Donald Trump defeated Nikki Haley in the New Hampshire primary election on Tuesday, continuing his momentum towards the Republican nomination and raising fresh questions about her viability going forward.
Trump’s victory, called by The Associated Press just as final polls closed at 8 pm Eastern Time, means that he has, in consecutive weeks, outpaced Ron DeSantis in Iowa and Haley in New Hampshire, the two states where they had campaigned and spent most aggressively. No Republican candidate has ever won the first two states and then not ultimately secured the presidential nomination.
Haley conceded her loss and congratulated Trump — “he earned it”, she said — but vowed to press ahead with her campaign to South Carolina, her home state, which holds its primary election on February 24.
“New Hampshire is first in the nation,” she told supporters in Concord, New Hampshire. “It is not the last in the nation. This race is far from over. There are dozens of states left to go. And the next one is my sweet state of South Carolina.”
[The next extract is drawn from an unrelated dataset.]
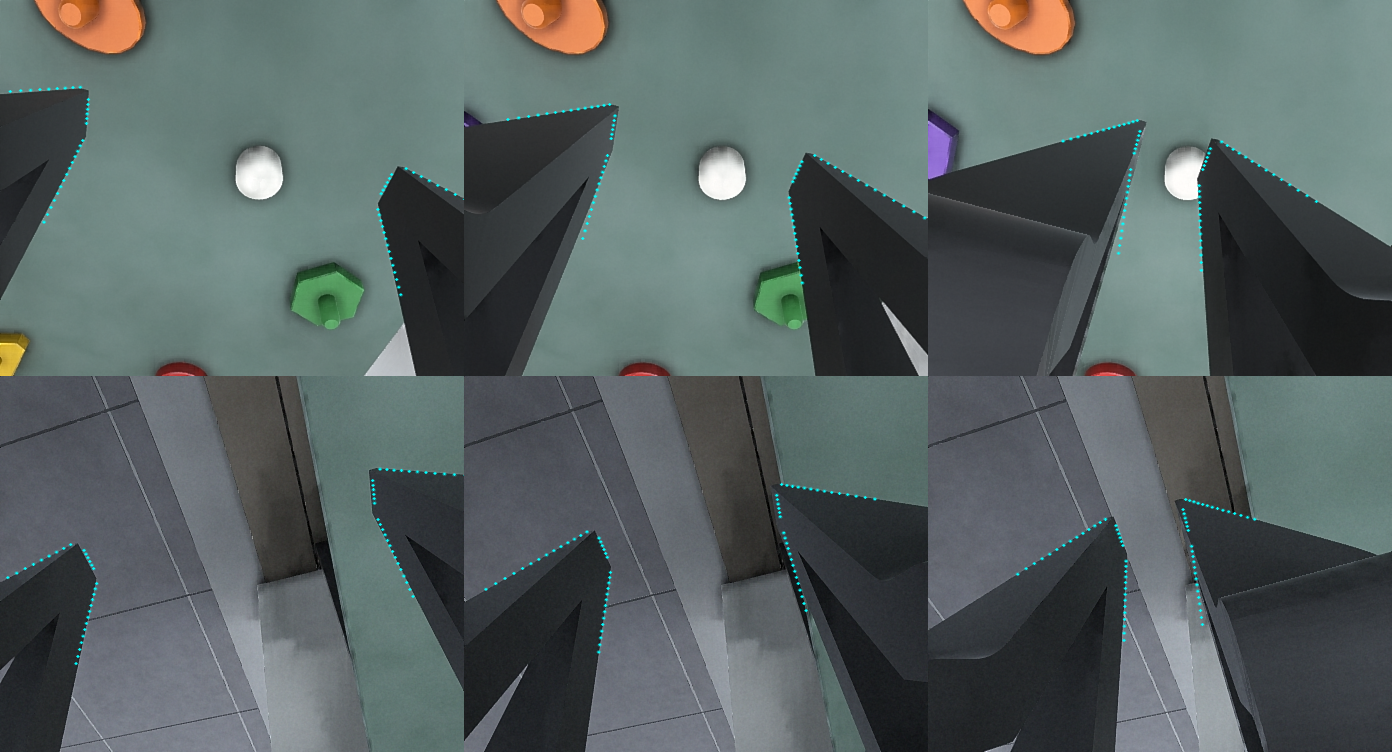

Haley used what was nominally a concession speech to deliver some of the sharpest attacks she has made on one of the largest platforms she has had against Trump.
She blamed Trump for Republican losses in elections dating to 2018 and warned that his court cases, controversies and a “senior moment” would damage his campaign.
She said she would defeat President Joe Biden, while Trump would lose and usher in a second term for the incumbent and Vice-President Kamala Harris.
“You can’t fix the mess if you don’t win an election,” she said, before predicting the 81-year-old Biden would not live to finish a second term. “A Trump nomination is a Biden win and a Kamala Harris presidency.”
Trump did not seem to be pleased with Haley’s speech. He called her “delusional” on his social media site and pointed out that she placed third in Iowa’s caucuses.
On the Democratic side, Biden triumphed in his party’s presidential primary, carried by his supporters’ write-in campaign after he declined to appear on the state’s ballot following a dispute over the primary’s timing.
The result, called by the AP, was good news for Biden. He faced a collection of long-shot contenders led by Represetative Dean Phillips of
Minnesota, who has denounced Biden as “unelectable.”
Regardless of what comes next, the win on Tuesday sealed Trump’s status as the party’s standard-bearer in the history books: Before Trump, the only Republicans who have ever won both the Iowa caucuses and the New Hampshire primary have been sitting Presidents.